Friday, January 18, 2008

friday it is

So my full snow day did not materialize today, but it was a good day none the less. We started late and there were only 6 children and, although the post-nap period sucked, I did get a new hat from one of my kids, which he was very, very excited about. Pictures and lengthy prose about my lost hats to come.

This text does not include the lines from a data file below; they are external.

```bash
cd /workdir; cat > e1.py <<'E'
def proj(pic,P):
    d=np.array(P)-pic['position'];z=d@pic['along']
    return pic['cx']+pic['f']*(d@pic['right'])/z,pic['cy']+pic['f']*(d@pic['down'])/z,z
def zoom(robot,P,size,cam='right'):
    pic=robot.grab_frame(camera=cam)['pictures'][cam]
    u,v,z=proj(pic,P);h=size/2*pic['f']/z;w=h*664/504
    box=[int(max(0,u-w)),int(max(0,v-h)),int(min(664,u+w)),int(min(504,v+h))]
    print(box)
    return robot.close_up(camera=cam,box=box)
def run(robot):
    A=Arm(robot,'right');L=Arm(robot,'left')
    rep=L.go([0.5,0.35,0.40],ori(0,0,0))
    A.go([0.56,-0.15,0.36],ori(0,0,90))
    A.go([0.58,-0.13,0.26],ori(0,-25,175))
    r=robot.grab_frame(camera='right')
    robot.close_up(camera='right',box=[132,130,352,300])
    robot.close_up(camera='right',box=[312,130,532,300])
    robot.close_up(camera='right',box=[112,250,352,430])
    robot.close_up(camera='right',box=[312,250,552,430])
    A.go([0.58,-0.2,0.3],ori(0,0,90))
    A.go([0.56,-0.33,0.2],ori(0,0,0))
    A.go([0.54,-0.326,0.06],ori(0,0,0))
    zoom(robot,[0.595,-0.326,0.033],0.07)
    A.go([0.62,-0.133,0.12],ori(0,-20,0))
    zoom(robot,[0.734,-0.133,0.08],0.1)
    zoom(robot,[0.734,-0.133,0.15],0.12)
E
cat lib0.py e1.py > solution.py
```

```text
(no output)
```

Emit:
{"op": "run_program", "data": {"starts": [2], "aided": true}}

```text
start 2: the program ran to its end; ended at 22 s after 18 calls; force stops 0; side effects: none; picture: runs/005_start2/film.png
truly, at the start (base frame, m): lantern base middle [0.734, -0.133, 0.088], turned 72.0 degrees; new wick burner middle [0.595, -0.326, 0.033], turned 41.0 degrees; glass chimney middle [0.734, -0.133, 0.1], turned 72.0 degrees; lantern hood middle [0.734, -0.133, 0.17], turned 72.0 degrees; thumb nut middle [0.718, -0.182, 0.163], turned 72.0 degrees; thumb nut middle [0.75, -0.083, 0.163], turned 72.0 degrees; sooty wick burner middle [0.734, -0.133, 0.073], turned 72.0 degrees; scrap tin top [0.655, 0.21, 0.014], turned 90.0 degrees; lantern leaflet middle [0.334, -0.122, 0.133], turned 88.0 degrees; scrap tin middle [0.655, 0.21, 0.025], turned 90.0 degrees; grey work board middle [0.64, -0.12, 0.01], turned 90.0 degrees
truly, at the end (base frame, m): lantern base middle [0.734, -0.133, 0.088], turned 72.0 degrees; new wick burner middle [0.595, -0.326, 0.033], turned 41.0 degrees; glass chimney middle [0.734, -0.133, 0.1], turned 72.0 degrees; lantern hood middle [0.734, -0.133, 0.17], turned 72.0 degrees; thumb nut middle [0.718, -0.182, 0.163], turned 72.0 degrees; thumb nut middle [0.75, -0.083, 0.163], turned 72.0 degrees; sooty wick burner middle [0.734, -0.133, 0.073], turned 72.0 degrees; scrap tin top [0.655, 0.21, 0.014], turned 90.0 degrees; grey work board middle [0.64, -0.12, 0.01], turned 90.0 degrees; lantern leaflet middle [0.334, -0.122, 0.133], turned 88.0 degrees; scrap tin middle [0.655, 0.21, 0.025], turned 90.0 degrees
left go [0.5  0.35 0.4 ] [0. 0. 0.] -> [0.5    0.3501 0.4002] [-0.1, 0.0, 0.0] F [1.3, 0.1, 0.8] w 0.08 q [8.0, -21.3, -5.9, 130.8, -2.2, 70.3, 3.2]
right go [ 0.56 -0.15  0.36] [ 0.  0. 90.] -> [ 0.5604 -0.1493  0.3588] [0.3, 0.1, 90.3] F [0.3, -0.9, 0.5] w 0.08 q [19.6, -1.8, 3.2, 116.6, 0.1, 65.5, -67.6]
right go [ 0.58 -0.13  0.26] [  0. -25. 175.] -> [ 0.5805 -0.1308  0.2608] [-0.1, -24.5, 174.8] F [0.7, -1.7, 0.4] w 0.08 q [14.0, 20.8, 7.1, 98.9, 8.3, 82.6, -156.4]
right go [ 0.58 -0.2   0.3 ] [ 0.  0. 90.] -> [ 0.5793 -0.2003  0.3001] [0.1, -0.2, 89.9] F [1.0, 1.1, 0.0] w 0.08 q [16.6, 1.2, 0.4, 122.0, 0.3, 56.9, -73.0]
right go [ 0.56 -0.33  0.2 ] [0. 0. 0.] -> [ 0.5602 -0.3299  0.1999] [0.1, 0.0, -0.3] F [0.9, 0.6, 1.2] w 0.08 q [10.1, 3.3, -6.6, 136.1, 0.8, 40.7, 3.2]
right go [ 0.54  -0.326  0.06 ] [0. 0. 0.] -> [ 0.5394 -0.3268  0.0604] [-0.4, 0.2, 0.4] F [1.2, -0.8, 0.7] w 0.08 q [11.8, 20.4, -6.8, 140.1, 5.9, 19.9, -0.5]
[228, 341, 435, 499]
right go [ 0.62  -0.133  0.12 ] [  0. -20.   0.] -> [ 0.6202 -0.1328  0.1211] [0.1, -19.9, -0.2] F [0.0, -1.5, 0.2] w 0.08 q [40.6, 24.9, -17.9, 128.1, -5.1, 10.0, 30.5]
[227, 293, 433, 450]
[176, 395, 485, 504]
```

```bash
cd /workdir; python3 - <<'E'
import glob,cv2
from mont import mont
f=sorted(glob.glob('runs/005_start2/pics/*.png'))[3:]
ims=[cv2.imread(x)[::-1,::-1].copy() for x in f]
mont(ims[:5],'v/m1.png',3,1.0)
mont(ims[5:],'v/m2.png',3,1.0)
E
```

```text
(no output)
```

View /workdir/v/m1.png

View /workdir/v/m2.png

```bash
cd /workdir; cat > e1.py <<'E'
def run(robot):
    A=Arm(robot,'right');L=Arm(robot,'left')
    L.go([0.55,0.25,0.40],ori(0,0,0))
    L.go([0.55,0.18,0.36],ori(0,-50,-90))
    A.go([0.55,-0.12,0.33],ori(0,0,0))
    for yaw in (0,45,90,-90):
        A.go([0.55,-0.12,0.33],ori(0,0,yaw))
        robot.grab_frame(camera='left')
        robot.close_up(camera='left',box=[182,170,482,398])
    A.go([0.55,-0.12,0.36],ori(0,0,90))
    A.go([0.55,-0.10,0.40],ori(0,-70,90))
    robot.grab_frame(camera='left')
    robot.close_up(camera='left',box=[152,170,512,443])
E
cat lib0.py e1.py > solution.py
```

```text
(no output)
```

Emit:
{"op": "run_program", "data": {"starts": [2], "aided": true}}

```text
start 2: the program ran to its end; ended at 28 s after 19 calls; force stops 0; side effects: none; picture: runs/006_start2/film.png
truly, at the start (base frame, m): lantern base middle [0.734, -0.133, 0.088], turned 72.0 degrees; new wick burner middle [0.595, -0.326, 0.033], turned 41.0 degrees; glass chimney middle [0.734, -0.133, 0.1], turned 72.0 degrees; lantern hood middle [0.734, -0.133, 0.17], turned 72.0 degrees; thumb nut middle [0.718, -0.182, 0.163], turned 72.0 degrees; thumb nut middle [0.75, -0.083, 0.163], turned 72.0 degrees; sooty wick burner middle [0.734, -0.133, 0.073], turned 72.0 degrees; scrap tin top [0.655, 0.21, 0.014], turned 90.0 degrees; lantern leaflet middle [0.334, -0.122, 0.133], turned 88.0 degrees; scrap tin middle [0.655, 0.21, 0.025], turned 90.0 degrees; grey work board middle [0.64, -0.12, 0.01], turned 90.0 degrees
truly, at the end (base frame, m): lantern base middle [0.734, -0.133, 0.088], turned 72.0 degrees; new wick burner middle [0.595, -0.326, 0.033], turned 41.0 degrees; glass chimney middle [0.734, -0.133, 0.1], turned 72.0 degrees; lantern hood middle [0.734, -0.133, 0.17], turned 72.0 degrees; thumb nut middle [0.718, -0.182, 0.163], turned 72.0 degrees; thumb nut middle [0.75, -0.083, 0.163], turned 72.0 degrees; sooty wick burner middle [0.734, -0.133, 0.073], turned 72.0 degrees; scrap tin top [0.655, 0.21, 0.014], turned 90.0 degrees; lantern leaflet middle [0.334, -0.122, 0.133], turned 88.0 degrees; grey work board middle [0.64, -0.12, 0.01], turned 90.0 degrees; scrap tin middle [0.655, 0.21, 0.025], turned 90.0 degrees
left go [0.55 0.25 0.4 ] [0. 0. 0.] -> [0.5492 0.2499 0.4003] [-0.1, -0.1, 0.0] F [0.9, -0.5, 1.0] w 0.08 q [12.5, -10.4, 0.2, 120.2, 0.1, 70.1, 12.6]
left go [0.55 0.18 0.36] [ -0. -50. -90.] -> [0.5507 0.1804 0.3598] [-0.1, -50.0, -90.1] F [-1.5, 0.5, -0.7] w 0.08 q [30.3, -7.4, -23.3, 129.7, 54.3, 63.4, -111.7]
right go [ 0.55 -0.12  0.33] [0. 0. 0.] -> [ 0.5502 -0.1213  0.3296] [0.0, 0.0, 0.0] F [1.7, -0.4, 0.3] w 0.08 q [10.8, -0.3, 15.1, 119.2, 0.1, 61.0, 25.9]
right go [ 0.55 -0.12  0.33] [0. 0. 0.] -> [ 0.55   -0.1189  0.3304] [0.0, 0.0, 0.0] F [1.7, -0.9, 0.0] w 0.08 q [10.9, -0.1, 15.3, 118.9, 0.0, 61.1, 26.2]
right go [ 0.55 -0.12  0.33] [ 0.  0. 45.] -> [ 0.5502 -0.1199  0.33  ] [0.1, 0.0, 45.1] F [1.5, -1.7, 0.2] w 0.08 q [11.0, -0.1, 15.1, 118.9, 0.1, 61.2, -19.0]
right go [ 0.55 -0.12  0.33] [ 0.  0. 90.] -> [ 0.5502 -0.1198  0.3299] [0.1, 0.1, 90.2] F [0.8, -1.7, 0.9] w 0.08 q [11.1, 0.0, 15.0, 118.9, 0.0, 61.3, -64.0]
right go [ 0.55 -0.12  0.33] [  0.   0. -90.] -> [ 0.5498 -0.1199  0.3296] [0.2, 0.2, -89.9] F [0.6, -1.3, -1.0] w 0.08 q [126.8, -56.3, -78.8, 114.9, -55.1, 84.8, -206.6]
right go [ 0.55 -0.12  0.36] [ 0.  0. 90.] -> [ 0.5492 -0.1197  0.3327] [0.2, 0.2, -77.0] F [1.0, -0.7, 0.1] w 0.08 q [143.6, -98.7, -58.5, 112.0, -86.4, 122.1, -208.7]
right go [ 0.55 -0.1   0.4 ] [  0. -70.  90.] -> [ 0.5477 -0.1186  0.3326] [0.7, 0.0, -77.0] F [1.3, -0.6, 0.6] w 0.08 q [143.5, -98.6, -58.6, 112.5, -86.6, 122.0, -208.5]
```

Anyway - how about a list? You know you want it.
Teh Nice, in no particular order:
  • new hat, see above
  • at least half an hour in the card aisle at CVS with Sophie, buying cards for her mama, who does not want gifts for her birthday this year. The child's sense of humor is coming along nicely, thank you.
  • guess who I just had drinks with? The currently most famous blogger near Starr Hill and my very, very dear old friend. Yes, you wish you'd been there. Yes, there was Maker's Mark.
  • roasted chicken. Fuck me. I get chickens from my neighbor, who runs a restaurant and gets his meat from Polyface. The meat was falling off the bone, despite the over cooking and lack of brining. I rinsed it, salted and peppered it, stuck half an onion in it, stuck it in the oven and called it done. Amazing. All local all the time, y'all. Come over for chicken pot pie on Sunday.
  • good news, or, rather, no news, about my lower GI challenged cat. All her blood work came back normal - no thyroid, kidney or liver issues. Whew. Now I get to dose her with anti-diarrheals and home made yogurt.
  • sadly short but delightful phone chat with Hard Girl
  • going to bed with a good but kind of scary book
  • possible coffee with cho-girl tomorrow

Friday, December 21, 2007

withdrawl and ratios

I've got a small bone to pick with Apple. Since I upgraded to the new OS, I can't seem to use my friends' secure wireless networks. Even after they give me the password. It's happened here in Seattle and, looking back, I wonder if that was what was going on in Boston. Anyway, I am stealing my friend's computer while she naps. With the baby and her husband. I am jonesing for my machine - I really, really miss the two-finger scroll. Not an Euphemism. I swear.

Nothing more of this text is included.